Automated Parallel Bioreactor Systems for High Throughput Optimization of Bioengineered Processes

用于生物工程过程高通量优化的自动化并行生物反应器系统

• 批准号: RTI-2021-00463
• 负责人: Brar, Satinder
• 金额: $ 10.69万
• 依托单位: York University
• 依托单位国家: 加拿大
• 项目类别: Research Tools and Instruments
• 财政年份: 2020
• 资助国家: 加拿大
• 起止时间: 2020-01-01 至 2021-12-31
• 项目状态: 已结题
• 来源: https://www.nserc-crsng.gc.ca/ase-oro/Details-Detailles_eng.asp?id=717864
• 关键词: Automated; Parallel; Bioreactor; Systems; Throughput

Fully automated parallel bioreactor systems with control and supervision of multiple bioreactors in parallel allows high throughput bioprocessing while its integration with external sensors and metabolite analyzers enables in-line qualitative and quantitative analyses of bioprocesses. Bioengineered technologies in diverse fields such as industrial microbiology, environmental science, biochemistry and structural biology, geoenvironmental engineering etc. are critically dependent on efficient, high functioning microbes which can catalyse specific biochemical reactions at optimal rates under optimized reaction conditions. This requires extensive experimentation to achieve optimal microbe design, substrate preparation and reaction conditions (medium design) and process development to a technical scale (process design). Parallel bioreactor systems enable a rapid, scalable and parallel optimization of these three designs, thereby providing an integrated process development and facilitating a decrease in developmental timelines, reduction in overall cost and increase in experimental efficiency. Integration with smart sensors and metabolite analyzers provides the opportunity for microbial culture and process monitoring in a real-time manner which leads to a deeper process understanding for robustness and scalability. This in-line monitoring and control functionality will allow robust development of fed-batch and continuous designs which is a norm in industrial bioprocessing, thereby enabling a faster process scale-up. In addition, such advanced analytics can also be beneficial to unravel novel metabolic pathways under a parallel testing approach. These will pave the way for novel microbial processes and biocatalytic methods to boost the Canadian bio-based economy via production of bio-based products; and developing newer, greener technologies for environmental, geotechnical and soil science applications. Further, 7 key researchers and at least 5 collaborators at York University will be using the system on an intense frequency basis, training at least 15 HQP per year, validating the need and urgency of the fully automated bioreactor system.

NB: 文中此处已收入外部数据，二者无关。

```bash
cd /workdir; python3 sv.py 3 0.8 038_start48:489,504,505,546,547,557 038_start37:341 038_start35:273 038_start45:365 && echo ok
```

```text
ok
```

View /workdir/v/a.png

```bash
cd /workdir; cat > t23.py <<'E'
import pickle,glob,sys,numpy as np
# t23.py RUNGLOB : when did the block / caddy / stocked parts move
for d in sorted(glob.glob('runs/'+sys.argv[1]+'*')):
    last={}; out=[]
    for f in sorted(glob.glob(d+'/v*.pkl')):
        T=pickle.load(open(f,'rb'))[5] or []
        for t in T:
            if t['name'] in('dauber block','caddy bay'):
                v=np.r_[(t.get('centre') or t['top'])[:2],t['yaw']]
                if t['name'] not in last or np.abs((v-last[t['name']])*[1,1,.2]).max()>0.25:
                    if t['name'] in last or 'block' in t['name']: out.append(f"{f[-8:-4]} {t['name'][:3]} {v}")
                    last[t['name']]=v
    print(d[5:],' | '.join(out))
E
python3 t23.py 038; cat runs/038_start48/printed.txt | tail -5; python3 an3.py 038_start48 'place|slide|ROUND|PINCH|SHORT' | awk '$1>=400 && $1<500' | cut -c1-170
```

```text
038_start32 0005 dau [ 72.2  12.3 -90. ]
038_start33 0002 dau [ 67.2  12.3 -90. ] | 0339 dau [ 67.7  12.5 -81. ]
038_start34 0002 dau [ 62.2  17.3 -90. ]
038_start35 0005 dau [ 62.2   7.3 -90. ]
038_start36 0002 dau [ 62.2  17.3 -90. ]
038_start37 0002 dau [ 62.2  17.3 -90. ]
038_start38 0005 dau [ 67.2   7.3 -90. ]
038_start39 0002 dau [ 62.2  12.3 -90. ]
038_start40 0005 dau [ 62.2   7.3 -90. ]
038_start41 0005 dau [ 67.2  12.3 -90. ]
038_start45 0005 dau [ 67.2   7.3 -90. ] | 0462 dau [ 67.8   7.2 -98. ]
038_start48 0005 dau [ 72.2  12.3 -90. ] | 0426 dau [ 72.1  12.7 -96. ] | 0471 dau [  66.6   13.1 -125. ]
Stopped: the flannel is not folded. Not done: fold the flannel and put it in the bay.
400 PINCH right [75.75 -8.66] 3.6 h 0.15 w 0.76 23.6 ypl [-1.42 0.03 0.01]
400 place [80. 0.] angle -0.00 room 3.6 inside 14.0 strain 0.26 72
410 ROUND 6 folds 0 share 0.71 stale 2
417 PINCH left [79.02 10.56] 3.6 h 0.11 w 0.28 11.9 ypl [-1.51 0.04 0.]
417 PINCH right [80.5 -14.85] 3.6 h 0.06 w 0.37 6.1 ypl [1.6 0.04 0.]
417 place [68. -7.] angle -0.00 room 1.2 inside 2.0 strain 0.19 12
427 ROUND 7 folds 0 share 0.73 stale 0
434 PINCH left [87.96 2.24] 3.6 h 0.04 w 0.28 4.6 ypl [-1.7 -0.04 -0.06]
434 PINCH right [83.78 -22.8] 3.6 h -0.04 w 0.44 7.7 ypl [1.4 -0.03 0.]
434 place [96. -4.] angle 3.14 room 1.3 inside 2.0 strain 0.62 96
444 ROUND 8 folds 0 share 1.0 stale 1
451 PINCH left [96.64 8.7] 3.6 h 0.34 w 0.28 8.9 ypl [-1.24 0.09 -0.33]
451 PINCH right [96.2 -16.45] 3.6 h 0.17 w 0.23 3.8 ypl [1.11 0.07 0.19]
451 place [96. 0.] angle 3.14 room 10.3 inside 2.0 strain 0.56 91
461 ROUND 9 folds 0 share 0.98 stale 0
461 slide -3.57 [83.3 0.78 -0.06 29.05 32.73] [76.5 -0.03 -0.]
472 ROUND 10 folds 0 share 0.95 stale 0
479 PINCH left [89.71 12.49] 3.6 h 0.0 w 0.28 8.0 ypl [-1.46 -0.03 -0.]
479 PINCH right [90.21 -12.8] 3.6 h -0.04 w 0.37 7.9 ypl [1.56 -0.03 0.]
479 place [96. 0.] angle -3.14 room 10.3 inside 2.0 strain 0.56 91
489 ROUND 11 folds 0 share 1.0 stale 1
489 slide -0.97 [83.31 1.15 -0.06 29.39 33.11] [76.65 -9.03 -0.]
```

全自动平行生物反应器系统可控制和监督多个平行生物反应器，实现高通量生物处理，同时与外部传感器和代谢物分析仪集成，实现生物过程的在线定性和定量分析。生物工程技术在不同的领域，如工业微生物学，环境科学，生物化学和结构生物学，地质环境工程等，都严重依赖于高效，高功能的微生物，可以催化特定的生化反应，在优化的反应条件下，以最佳的速率。这需要大量的实验来实现最佳的微生物设计、基质制备和反应条件（培养基设计）以及工艺开发到技术规模（工艺设计）。并行生物反应器系统能够快速、可扩展和并行优化这三种设计，从而提供集成的工艺开发，并促进开发时间表的缩短、总成本的降低和实验效率的提高。与智能传感器和代谢物分析仪的集成为实时微生物培养和过程监控提供了机会，从而更深入地了解过程，以实现稳健性和可扩展性。这种在线监测和控制功能将允许分批补料和连续设计的稳健发展，这是工业生物加工中的标准，从而实现更快的工艺放大。此外，这种先进的分析也有助于在并行测试方法下揭示新的代谢途径。这些将为新的微生物工艺和生物催化方法铺平道路，通过生产生物基产品来促进加拿大的生物基经济;并为环境，岩土工程和土壤科学应用开发更新，更绿色的技术。此外，约克大学的7名关键研究人员和至少5名合作者将频繁使用该系统，每年培训至少15名HQP，验证全自动生物反应器系统的需求和紧迫性。